That the raid went as well as it did was in part the result of a post-Waco rethinking of such crises among law-enforcement experts. At Waco, the government's failures were multiple and catastrophic, ranging from agencies that didn't talk to one another to negotiators who failed to understand the apocalyptic worldview of the Davidians to officials, including Reno, who did not comprehend the power of seemingly clear-cut law-enforcement conflicts to turn into prime-time theater.

The Elián raid, by contrast, emerged from dozens of workshops and study groups the FBI and other agencies conducted in Waco's aftermath. Instead of a massive law-enforcement sweep in front of crowds and television cameras, the rescue of Elián -- and a hostage rescue is how it was framed -- involved just a handful of officers, and was timed with the precision of D-Day for the quietest pre-dawn moment of a solemn weekend.

In contrast to Waco -- where the welfare of children played second fiddle to the FBI and ATF's warfare mentality -- the clear goal in Little Havana was to remove Elián and get out, placing him in the care of an unarmed female agent until his return to his father. And when Lazaro González's Miami handlers published that alarming photo, Juan Miguel González responded within hours with photos of Elián reunited with his family, a smile on his face.

"These are new tactics," says Frank Ochberg, a forensic psychiatrist, a veteran of hostage negotiations and founder of the Critical Incident Analysis Group, begun in part to prevent future Wacos by studying law-enforcement crises in their full cultural and political dimension. "Since Waco there has been a lot of upgrading of strategic planning for events like this -- especially thinking about how something like this plays through to people." Great weight, Ochberg says, is now placed on tactics "seen by the general public as rational, reasonable and just" -- rather than projecting mindless force that no matter how justified in the minds of law enforcement looks like overkill to everyone else.

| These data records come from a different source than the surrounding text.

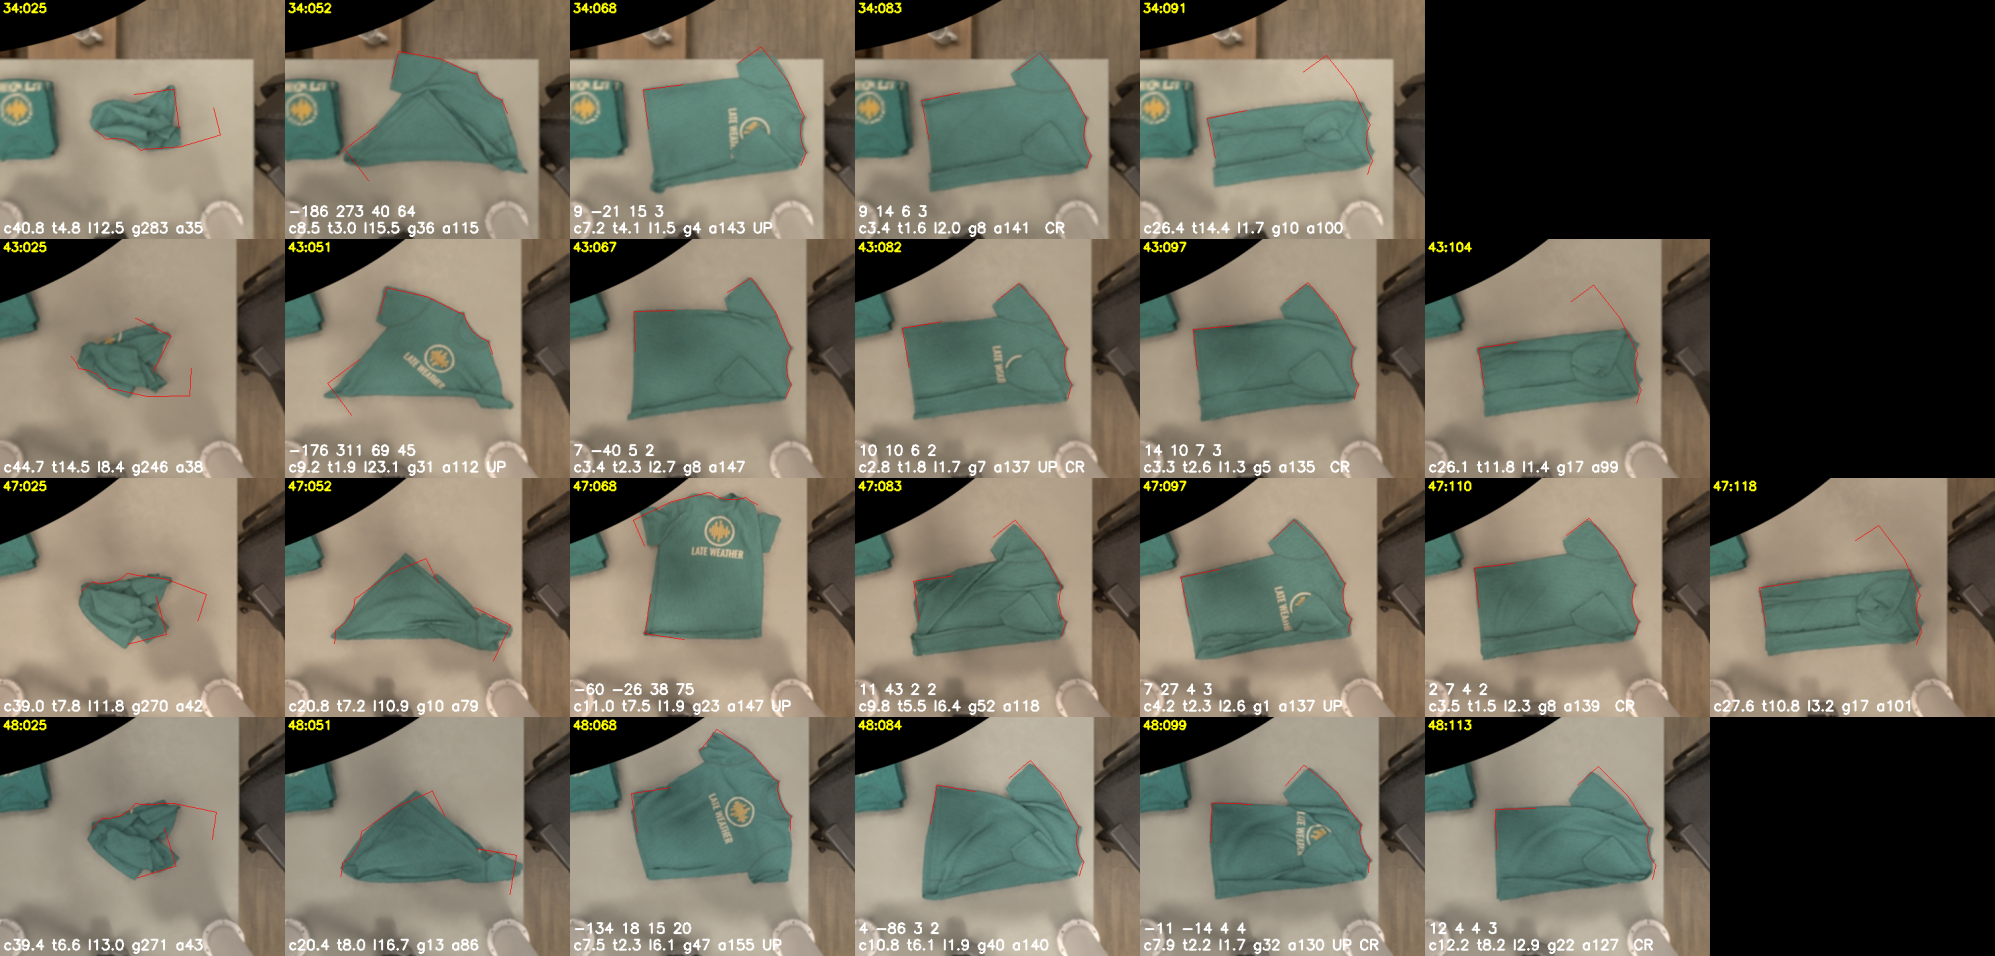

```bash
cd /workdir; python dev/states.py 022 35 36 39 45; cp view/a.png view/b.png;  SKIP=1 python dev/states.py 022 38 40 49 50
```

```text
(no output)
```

Has it worked? In a flash, the Justice Department's raid-or-rescue changed the political dynamic of what had been a deteriorating crisis by simply extricating the central, motivating symbol -- Elián himself -- from the stage. Suddenly, the demonstrators in Little Havana have no one to chant to, milling angrily but finally aimlessly through the afternoon. Lazaro and company go from jealous guardians of Elián to supplicants at the gate of Andrews Air Force Base. (And don't hold your breath waiting for that much-touted reunion.) Miami's politicians and law-enforcement officials, caught between the Constitution and Castro-haters, were let off the hook, reduced to conventional pleas for calm and the business of crowd control.

And while the enemies of Janet Reno and President Clinton were quick with their condemnation -- Trent Lott said he thought the raid was the sort of thing that happens "only in Castro's Cuba" -- for the most part the media found itself, after the first few hours, without a show, anchors reduced to speculating about Elián's new housing arrangements and the resilience of children. The curtain has rung down on the Elián show.

Legally, the asylum case brought by Lazaro now can proceed in its orderly way through the courts, where his Miami relatives can still try to argue that any return of the child to Cuba amounts to child abuse. That's an unprecedented assertion, as is the idea that a 6-year-old can apply for political asylum. But last week's very limited 11th Circuit ruling keeping the boy in the U.S. does warn just how complex are the conflicting claims of parenthood, politics and policy in the case.

The case, warns Morrison, is all about the "collision of these claims and values and ideas, and no one should think it has an easy resolution."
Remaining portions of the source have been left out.